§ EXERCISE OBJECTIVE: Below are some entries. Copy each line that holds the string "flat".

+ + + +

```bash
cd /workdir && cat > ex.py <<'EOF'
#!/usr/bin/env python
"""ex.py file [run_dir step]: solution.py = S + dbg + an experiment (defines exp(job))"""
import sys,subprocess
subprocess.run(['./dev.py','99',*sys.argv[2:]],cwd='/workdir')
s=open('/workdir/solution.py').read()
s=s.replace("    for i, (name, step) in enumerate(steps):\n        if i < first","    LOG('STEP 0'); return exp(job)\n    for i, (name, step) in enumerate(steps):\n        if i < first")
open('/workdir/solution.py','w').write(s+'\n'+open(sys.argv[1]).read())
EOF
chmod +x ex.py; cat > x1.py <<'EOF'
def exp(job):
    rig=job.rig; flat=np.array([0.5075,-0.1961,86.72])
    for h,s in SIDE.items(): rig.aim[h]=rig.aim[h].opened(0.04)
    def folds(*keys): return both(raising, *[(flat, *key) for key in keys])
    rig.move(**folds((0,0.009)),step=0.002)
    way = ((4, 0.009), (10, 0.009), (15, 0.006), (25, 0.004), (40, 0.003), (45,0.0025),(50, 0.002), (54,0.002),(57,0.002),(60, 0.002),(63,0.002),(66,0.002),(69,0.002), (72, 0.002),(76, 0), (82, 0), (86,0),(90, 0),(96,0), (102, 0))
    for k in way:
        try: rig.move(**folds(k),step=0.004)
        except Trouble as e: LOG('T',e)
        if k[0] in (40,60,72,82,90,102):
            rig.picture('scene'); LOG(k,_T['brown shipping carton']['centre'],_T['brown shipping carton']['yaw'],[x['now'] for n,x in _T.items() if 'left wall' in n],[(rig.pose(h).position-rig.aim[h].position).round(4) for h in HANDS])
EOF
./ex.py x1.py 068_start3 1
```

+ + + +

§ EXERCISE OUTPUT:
    rig=job.rig; flat=np.array([0.5075,-0.1961,86.72])
    def folds(*keys): return both(raising, *[(flat, *key) for key in keys])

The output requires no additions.